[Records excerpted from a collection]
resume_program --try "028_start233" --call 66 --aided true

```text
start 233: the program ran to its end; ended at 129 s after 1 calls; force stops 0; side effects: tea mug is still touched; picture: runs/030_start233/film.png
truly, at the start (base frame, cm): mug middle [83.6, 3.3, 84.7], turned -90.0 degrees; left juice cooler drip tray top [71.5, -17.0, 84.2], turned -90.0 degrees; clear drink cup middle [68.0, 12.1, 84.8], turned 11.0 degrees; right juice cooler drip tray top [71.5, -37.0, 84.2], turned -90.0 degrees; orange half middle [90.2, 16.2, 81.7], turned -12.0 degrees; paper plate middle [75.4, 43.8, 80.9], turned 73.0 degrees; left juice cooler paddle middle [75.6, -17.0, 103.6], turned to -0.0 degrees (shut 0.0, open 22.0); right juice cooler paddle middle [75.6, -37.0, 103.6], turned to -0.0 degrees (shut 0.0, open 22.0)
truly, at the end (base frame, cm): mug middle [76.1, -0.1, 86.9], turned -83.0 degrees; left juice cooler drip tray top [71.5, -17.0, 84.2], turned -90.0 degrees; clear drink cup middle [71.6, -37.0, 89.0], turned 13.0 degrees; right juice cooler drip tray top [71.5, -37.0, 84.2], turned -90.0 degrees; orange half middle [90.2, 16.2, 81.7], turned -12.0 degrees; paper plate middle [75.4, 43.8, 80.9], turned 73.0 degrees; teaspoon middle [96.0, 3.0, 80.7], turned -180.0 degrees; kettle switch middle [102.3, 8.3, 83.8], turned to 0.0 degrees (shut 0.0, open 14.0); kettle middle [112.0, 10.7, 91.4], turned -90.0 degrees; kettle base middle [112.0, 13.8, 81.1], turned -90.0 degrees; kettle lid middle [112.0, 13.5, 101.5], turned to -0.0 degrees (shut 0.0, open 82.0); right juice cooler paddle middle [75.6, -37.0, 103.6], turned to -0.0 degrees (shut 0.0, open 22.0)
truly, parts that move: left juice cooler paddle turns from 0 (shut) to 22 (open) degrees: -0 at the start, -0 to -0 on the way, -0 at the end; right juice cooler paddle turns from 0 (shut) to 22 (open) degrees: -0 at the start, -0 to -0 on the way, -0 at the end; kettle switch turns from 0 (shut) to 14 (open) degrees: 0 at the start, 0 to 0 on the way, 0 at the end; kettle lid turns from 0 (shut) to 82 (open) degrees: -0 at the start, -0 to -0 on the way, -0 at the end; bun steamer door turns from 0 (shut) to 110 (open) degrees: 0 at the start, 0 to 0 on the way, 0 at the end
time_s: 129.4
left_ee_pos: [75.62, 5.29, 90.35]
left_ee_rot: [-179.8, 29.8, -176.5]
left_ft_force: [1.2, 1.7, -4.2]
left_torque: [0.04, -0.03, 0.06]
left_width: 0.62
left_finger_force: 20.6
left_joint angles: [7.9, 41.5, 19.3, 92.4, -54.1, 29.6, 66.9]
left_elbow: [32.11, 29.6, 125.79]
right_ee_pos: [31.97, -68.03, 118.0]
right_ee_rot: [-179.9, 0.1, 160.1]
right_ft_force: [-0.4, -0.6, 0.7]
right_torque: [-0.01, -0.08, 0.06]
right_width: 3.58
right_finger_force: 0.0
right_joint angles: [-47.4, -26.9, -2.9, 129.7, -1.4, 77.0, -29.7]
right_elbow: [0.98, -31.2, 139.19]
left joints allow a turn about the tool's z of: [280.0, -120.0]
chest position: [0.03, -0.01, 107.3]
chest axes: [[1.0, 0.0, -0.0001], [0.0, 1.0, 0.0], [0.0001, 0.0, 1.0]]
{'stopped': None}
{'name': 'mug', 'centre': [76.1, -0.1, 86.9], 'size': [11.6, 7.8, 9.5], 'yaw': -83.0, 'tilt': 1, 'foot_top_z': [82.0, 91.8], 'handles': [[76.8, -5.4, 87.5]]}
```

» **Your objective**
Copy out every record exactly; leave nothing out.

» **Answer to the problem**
resume_program --try "028_start233" --call 66 --aided true

```text
start 233: the program ran to its end; ended at 129 s after 1 calls; force stops 0; side effects: tea mug is still touched; picture: runs/030_start233/film.png
truly, at the start (base frame, cm): mug middle [83.6, 3.3, 84.7], turned -90.0 degrees; left juice cooler drip tray top [71.5, -17.0, 84.2], turned -90.0 degrees; clear drink cup middle [68.0, 12.1, 84.8], turned 11.0 degrees; right juice cooler drip tray top [71.5, -37.0, 84.2], turned -90.0 degrees; orange half middle [90.2, 16.2, 81.7], turned -12.0 degrees; paper plate middle [75.4, 43.8, 80.9], turned 73.0 degrees; left juice cooler paddle middle [75.6, -17.0, 103.6], turned to -0.0 degrees (shut 0.0, open 22.0); right juice cooler paddle middle [75.6, -37.0, 103.6], turned to -0.0 degrees (shut 0.0, open 22.0)
truly, at the end (base frame, cm): mug middle [76.1, -0.1, 86.9], turned -83.0 degrees; left juice cooler drip tray top [71.5, -17.0, 84.2], turned -90.0 degrees; clear drink cup middle [71.6, -37.0, 89.0], turned 13.0 degrees; right juice cooler drip tray top [71.5, -37.0, 84.2], turned -90.0 degrees; orange half middle [90.2, 16.2, 81.7], turned -12.0 degrees; paper plate middle [75.4, 43.8, 80.9], turned 73.0 degrees; teaspoon middle [96.0, 3.0, 80.7], turned -180.0 degrees; kettle switch middle [102.3, 8.3, 83.8], turned to 0.0 degrees (shut 0.0, open 14.0); kettle middle [112.0, 10.7, 91.4], turned -90.0 degrees; kettle base middle [112.0, 13.8, 81.1], turned -90.0 degrees; kettle lid middle [112.0, 13.5, 101.5], turned to -0.0 degrees (shut 0.0, open 82.0); right juice cooler paddle middle [75.6, -37.0, 103.6], turned to -0.0 degrees (shut 0.0, open 22.0)
truly, parts that move: left juice cooler paddle turns from 0 (shut) to 22 (open) degrees: -0 at the start, -0 to -0 on the way, -0 at the end; right juice cooler paddle turns from 0 (shut) to 22 (open) degrees: -0 at the start, -0 to -0 on the way, -0 at the end; kettle switch turns from 0 (shut) to 14 (open) degrees: 0 at the start, 0 to 0 on the way, 0 at the end; kettle lid turns from 0 (shut) to 82 (open) degrees: -0 at the start, -0 to -0 on the way, -0 at the end; bun steamer door turns from 0 (shut) to 110 (open) degrees: 0 at the start, 0 to 0 on the way, 0 at the end
time_s: 129.4
left_ee_pos: [75.62, 5.29, 90.35]
left_ee_rot: [-179.8, 29.8, -176.5]
left_ft_force: [1.2, 1.7, -4.2]
left_torque: [0.04, -0.03, 0.06]
left_width: 0.62
left_finger_force: 20.6
left_joint angles: [7.9, 41.5, 19.3, 92.4, -54.1, 29.6, 66.9]
left_elbow: [32.11, 29.6, 125.79]
right_ee_pos: [31.97, -68.03, 118.0]
right_ee_rot: [-179.9, 0.1, 160.1]
right_ft_force: [-0.4, -0.6, 0.7]
right_torque: [-0.01, -0.08, 0.06]
right_width: 3.58
right_finger_force: 0.0
right_joint angles: [-47.4, -26.9, -2.9, 129.7, -1.4, 77.0, -29.7]
right_elbow: [0.98, -31.2, 139.19]
left joints allow a turn about the tool's z of: [280.0, -120.0]
chest position: [0.03, -0.01, 107.3]
chest axes: [[1.0, 0.0, -0.0001], [0.0, 1.0, 0.0], [0.0001, 0.0, 1.0]]
{'stopped': None}
{'name': 'mug', 'centre': [76.1, -0.1, 86.9], 'size': [11.6, 7.8, 9.5], 'yaw': -83.0, 'tilt': 1, 'foot_top_z': [82.0, 91.8], 'handles': [[76.8, -5.4, 87.5]]}
```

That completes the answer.